Technically post-decade but built entirely from 1980s sitcom DNA. Mental Floss documents that Marta Kauffman’s husband composed the melody, the Rembrandts recorded it, and the four claps — which everyone remembers as though they invented them personally — took multiple takes to get right. One small percussive decision, made in an afternoon by tired people in a recording studio, became the most recognized sound cue of the 1990s. Nobody planned that. They never plan that.

Michael Mann Productions Universal Television

The Miami Vice theme — Miami Vice (1984)

Jan Hammer wrote a synthesizer score in a week and what came out was the complete sonic definition of a decade. Rolling Stone has been asking rhetorically for thirty years whether any single minute of television better captures the 1980s than the Miami Vice opening. The answer is no. The pastel, the stubble, the cars, the water — all of it arrived with that sound and all of it required that sound to mean what it meant. Not a theme song. A manifesto delivered through a synthesizer at 9 pm on a Friday.

Image credit: IMDb

The Cheers closing piano

Nobody talks about this one.

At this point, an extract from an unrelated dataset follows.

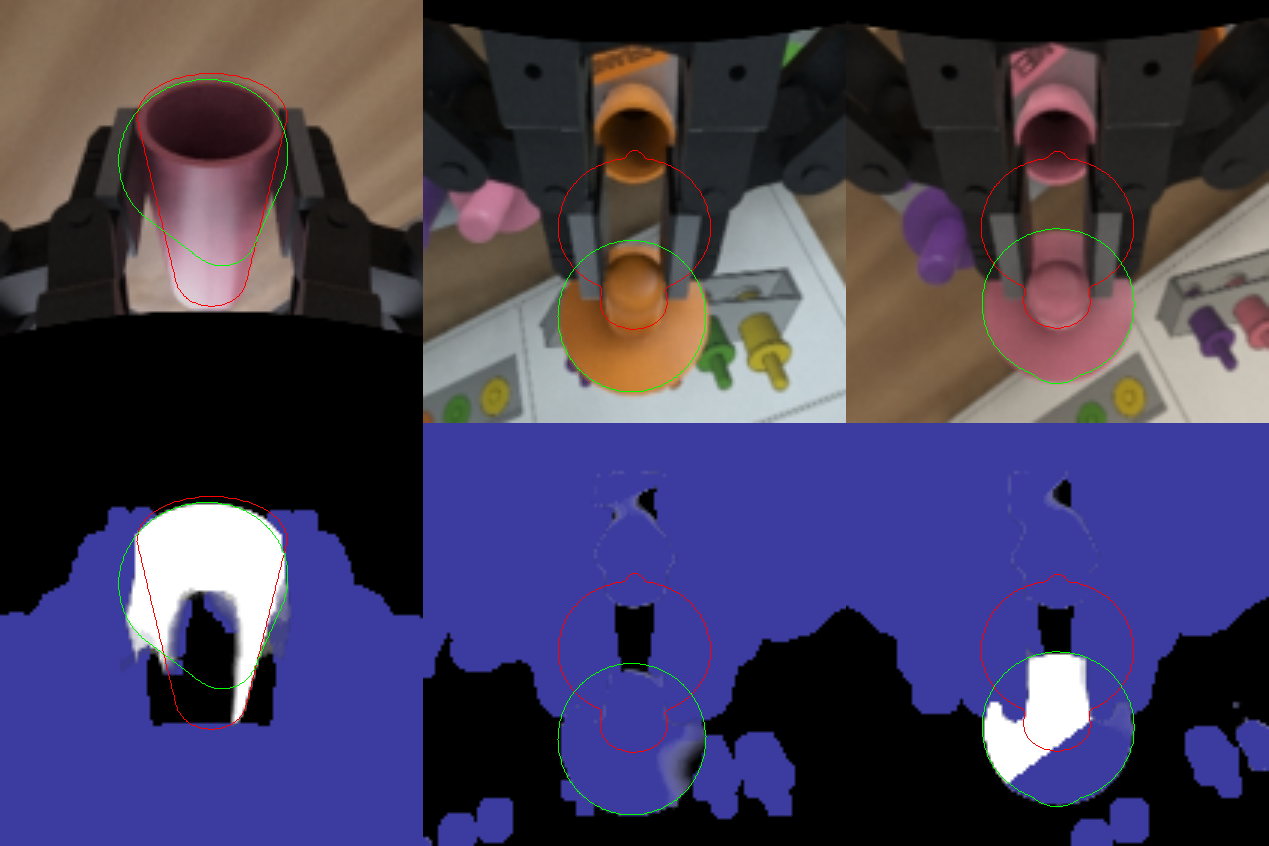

The piano figure that played under the closing credits is the better piece of music, and it said something the opening was too cheerful to say. Minor key. Descending. Unresolved. People who are lonely coming to a bar every day because the alternative is being alone. That is the actual show. The closing piano knew it. The opening theme politely looked away.

Pressmaster / iStockphoto

The bottom line

These songs were not written to be remembered. They were written to fill sixty seconds before the first joke. What happened instead is that they outlasted the jokes, outlasted the shows, outlasted in several cases the people who wrote them. A feeling, installed four hundred times, does not leave on request.